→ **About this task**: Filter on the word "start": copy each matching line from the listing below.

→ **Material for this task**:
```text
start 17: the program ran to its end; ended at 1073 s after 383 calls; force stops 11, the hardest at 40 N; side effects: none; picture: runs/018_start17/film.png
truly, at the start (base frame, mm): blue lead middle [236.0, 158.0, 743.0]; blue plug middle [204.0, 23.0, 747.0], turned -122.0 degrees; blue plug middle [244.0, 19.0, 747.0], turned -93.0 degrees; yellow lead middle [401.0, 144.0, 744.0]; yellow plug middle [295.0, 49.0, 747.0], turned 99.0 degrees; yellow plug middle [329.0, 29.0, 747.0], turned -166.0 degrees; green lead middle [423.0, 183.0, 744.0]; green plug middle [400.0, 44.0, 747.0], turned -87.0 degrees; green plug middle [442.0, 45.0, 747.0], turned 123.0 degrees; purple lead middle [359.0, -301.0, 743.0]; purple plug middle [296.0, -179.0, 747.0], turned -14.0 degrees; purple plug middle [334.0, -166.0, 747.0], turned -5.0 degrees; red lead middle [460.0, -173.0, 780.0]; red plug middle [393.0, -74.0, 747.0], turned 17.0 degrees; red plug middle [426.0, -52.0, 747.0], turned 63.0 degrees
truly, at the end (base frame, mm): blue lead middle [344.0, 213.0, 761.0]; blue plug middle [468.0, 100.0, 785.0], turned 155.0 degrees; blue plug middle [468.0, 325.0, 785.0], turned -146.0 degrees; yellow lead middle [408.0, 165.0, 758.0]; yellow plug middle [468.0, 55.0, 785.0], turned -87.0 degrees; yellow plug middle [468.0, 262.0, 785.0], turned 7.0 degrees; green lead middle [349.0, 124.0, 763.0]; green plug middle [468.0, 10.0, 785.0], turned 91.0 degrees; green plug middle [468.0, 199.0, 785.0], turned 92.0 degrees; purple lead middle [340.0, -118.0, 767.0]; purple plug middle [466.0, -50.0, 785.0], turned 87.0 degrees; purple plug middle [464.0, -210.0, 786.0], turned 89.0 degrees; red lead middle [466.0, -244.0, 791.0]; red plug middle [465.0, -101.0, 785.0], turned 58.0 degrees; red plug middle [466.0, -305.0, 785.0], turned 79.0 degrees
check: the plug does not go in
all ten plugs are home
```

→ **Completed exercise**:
start 17: the program ran to its end; ended at 1073 s after 383 calls; force stops 11, the hardest at 40 N; side effects: none; picture: runs/018_start17/film.png
truly, at the start (base frame, mm): blue lead middle [236.0, 158.0, 743.0]; blue plug middle [204.0, 23.0, 747.0], turned -122.0 degrees; blue plug middle [244.0, 19.0, 747.0], turned -93.0 degrees; yellow lead middle [401.0, 144.0, 744.0]; yellow plug middle [295.0, 49.0, 747.0], turned 99.0 degrees; yellow plug middle [329.0, 29.0, 747.0], turned -166.0 degrees; green lead middle [423.0, 183.0, 744.0]; green plug middle [400.0, 44.0, 747.0], turned -87.0 degrees; green plug middle [442.0, 45.0, 747.0], turned 123.0 degrees; purple lead middle [359.0, -301.0, 743.0]; purple plug middle [296.0, -179.0, 747.0], turned -14.0 degrees; purple plug middle [334.0, -166.0, 747.0], turned -5.0 degrees; red lead middle [460.0, -173.0, 780.0]; red plug middle [393.0, -74.0, 747.0], turned 17.0 degrees; red plug middle [426.0, -52.0, 747.0], turned 63.0 degrees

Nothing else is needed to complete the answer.